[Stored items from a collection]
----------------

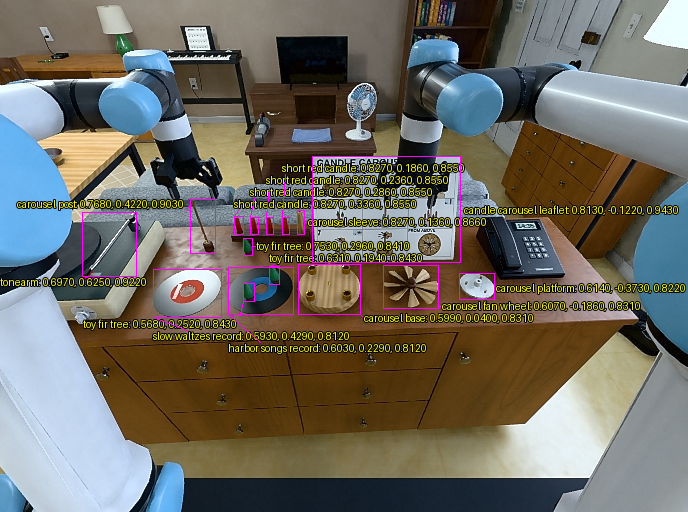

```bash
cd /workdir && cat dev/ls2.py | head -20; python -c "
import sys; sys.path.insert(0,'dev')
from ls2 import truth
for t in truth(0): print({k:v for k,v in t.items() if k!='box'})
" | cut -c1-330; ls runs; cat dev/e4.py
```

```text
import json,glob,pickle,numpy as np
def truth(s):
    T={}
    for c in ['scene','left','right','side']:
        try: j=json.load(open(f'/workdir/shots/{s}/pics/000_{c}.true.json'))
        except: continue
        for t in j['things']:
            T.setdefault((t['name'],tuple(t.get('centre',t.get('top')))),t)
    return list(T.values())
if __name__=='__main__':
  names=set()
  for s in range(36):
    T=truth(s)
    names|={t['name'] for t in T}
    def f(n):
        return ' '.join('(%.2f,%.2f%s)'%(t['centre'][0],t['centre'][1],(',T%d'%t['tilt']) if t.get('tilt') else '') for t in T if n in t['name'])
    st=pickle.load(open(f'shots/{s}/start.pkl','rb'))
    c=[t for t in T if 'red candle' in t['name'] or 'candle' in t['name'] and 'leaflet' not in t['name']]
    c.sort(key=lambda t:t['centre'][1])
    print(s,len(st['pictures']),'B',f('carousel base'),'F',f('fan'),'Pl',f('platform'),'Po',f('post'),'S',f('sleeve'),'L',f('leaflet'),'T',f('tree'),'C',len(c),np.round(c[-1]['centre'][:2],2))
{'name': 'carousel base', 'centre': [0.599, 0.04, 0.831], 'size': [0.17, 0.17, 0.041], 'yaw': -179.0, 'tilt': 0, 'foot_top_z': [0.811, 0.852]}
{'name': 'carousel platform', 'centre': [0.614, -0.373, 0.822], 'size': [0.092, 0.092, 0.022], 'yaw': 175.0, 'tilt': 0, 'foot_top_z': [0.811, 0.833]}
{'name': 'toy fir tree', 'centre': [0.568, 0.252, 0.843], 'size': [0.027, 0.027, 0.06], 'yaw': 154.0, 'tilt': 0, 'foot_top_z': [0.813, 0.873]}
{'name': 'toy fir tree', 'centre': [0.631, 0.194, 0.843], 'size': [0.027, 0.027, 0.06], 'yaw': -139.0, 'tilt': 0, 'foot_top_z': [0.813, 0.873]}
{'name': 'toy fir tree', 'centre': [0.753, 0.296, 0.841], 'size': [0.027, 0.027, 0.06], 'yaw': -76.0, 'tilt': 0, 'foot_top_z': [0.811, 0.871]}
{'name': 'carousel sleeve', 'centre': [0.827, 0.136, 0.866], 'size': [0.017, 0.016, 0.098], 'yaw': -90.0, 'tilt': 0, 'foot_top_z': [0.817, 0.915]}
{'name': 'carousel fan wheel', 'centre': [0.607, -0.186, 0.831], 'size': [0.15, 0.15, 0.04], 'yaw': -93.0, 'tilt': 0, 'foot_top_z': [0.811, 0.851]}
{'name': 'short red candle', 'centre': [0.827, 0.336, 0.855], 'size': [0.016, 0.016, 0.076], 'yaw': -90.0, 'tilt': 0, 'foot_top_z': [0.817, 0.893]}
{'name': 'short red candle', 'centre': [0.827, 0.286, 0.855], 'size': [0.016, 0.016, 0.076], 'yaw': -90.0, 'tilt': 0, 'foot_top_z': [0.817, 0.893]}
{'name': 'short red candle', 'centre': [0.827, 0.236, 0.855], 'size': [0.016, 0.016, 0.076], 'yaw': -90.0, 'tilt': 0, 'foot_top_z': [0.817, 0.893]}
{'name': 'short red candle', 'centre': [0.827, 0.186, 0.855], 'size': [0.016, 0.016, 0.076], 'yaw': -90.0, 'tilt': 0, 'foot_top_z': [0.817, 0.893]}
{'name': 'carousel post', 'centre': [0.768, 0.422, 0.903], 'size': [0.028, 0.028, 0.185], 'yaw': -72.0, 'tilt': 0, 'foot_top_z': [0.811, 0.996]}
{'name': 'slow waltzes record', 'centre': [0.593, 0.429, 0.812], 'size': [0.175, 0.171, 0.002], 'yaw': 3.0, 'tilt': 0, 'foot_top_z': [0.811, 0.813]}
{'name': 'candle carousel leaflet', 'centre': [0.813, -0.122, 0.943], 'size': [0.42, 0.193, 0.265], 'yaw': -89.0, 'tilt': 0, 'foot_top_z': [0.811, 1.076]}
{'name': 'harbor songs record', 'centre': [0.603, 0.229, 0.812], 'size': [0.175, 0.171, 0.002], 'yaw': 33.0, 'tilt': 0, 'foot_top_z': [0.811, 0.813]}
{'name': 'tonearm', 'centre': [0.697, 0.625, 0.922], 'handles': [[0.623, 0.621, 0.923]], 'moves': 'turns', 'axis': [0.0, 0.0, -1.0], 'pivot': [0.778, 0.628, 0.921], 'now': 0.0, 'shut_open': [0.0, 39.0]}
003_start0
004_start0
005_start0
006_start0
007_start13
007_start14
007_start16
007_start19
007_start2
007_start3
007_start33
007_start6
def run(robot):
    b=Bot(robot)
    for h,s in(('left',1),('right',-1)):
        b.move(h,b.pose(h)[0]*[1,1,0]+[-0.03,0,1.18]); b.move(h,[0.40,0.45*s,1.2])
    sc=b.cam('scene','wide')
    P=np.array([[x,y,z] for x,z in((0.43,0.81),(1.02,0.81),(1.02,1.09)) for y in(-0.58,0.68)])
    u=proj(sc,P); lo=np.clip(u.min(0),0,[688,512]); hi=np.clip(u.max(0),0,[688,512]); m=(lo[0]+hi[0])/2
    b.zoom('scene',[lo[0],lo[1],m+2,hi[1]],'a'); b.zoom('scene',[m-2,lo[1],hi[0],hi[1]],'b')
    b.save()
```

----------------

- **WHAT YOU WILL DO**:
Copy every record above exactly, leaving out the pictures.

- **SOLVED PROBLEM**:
```bash
cd /workdir && cat dev/ls2.py | head -20; python -c "
import sys; sys.path.insert(0,'dev')
from ls2 import truth
for t in truth(0): print({k:v for k,v in t.items() if k!='box'})
" | cut -c1-330; ls runs; cat dev/e4.py
```

```text
import json,glob,pickle,numpy as np
def truth(s):
    T={}
    for c in ['scene','left','right','side']:
        try: j=json.load(open(f'/workdir/shots/{s}/pics/000_{c}.true.json'))
        except: continue
        for t in j['things']:
            T.setdefault((t['name'],tuple(t.get('centre',t.get('top')))),t)
    return list(T.values())
if __name__=='__main__':
  names=set()
  for s in range(36):
    T=truth(s)
    names|={t['name'] for t in T}
    def f(n):
        return ' '.join('(%.2f,%.2f%s)'%(t['centre'][0],t['centre'][1],(',T%d'%t['tilt']) if t.get('tilt') else '') for t in T if n in t['name'])
    st=pickle.load(open(f'shots/{s}/start.pkl','rb'))
    c=[t for t in T if 'red candle' in t['name'] or 'candle' in t['name'] and 'leaflet' not in t['name']]
    c.sort(key=lambda t:t['centre'][1])
    print(s,len(st['pictures']),'B',f('carousel base'),'F',f('fan'),'Pl',f('platform'),'Po',f('post'),'S',f('sleeve'),'L',f('leaflet'),'T',f('tree'),'C',len(c),np.round(c[-1]['centre'][:2],2))
{'name': 'carousel base', 'centre': [0.599, 0.04, 0.831], 'size': [0.17, 0.17, 0.041], 'yaw': -179.0, 'tilt': 0, 'foot_top_z': [0.811, 0.852]}
{'name': 'carousel platform', 'centre': [0.614, -0.373, 0.822], 'size': [0.092, 0.092, 0.022], 'yaw': 175.0, 'tilt': 0, 'foot_top_z': [0.811, 0.833]}
{'name': 'toy fir tree', 'centre': [0.568, 0.252, 0.843], 'size': [0.027, 0.027, 0.06], 'yaw': 154.0, 'tilt': 0, 'foot_top_z': [0.813, 0.873]}
{'name': 'toy fir tree', 'centre': [0.631, 0.194, 0.843], 'size': [0.027, 0.027, 0.06], 'yaw': -139.0, 'tilt': 0, 'foot_top_z': [0.813, 0.873]}
{'name': 'toy fir tree', 'centre': [0.753, 0.296, 0.841], 'size': [0.027, 0.027, 0.06], 'yaw': -76.0, 'tilt': 0, 'foot_top_z': [0.811, 0.871]}
{'name': 'carousel sleeve', 'centre': [0.827, 0.136, 0.866], 'size': [0.017, 0.016, 0.098], 'yaw': -90.0, 'tilt': 0, 'foot_top_z': [0.817, 0.915]}
{'name': 'carousel fan wheel', 'centre': [0.607, -0.186, 0.831], 'size': [0.15, 0.15, 0.04], 'yaw': -93.0, 'tilt': 0, 'foot_top_z': [0.811, 0.851]}
{'name': 'short red candle', 'centre': [0.827, 0.336, 0.855], 'size': [0.016, 0.016, 0.076], 'yaw': -90.0, 'tilt': 0, 'foot_top_z': [0.817, 0.893]}
{'name': 'short red candle', 'centre': [0.827, 0.286, 0.855], 'size': [0.016, 0.016, 0.076], 'yaw': -90.0, 'tilt': 0, 'foot_top_z': [0.817, 0.893]}
{'name': 'short red candle', 'centre': [0.827, 0.236, 0.855], 'size': [0.016, 0.016, 0.076], 'yaw': -90.0, 'tilt': 0, 'foot_top_z': [0.817, 0.893]}
{'name': 'short red candle', 'centre': [0.827, 0.186, 0.855], 'size': [0.016, 0.016, 0.076], 'yaw': -90.0, 'tilt': 0, 'foot_top_z': [0.817, 0.893]}
{'name': 'carousel post', 'centre': [0.768, 0.422, 0.903], 'size': [0.028, 0.028, 0.185], 'yaw': -72.0, 'tilt': 0, 'foot_top_z': [0.811, 0.996]}
{'name': 'slow waltzes record', 'centre': [0.593, 0.429, 0.812], 'size': [0.175, 0.171, 0.002], 'yaw': 3.0, 'tilt': 0, 'foot_top_z': [0.811, 0.813]}
{'name': 'candle carousel leaflet', 'centre': [0.813, -0.122, 0.943], 'size': [0.42, 0.193, 0.265], 'yaw': -89.0, 'tilt': 0, 'foot_top_z': [0.811, 1.076]}
{'name': 'harbor songs record', 'centre': [0.603, 0.229, 0.812], 'size': [0.175, 0.171, 0.002], 'yaw': 33.0, 'tilt': 0, 'foot_top_z': [0.811, 0.813]}
{'name': 'tonearm', 'centre': [0.697, 0.625, 0.922], 'handles': [[0.623, 0.621, 0.923]], 'moves': 'turns', 'axis': [0.0, 0.0, -1.0], 'pivot': [0.778, 0.628, 0.921], 'now': 0.0, 'shut_open': [0.0, 39.0]}
003_start0
004_start0
005_start0
006_start0
007_start13
007_start14
007_start16
007_start19
007_start2
007_start3
007_start33
007_start6
def run(robot):
    b=Bot(robot)
    for h,s in(('left',1),('right',-1)):
        b.move(h,b.pose(h)[0]*[1,1,0]+[-0.03,0,1.18]); b.move(h,[0.40,0.45*s,1.2])
    sc=b.cam('scene','wide')
    P=np.array([[x,y,z] for x,z in((0.43,0.81),(1.02,0.81),(1.02,1.09)) for y in(-0.58,0.68)])
    u=proj(sc,P); lo=np.clip(u.min(0),0,[688,512]); hi=np.clip(u.max(0),0,[688,512]); m=(lo[0]+hi[0])/2
    b.zoom('scene',[lo[0],lo[1],m+2,hi[1]],'a'); b.zoom('scene',[m-2,lo[1],hi[0],hi[1]],'b')
    b.save()
```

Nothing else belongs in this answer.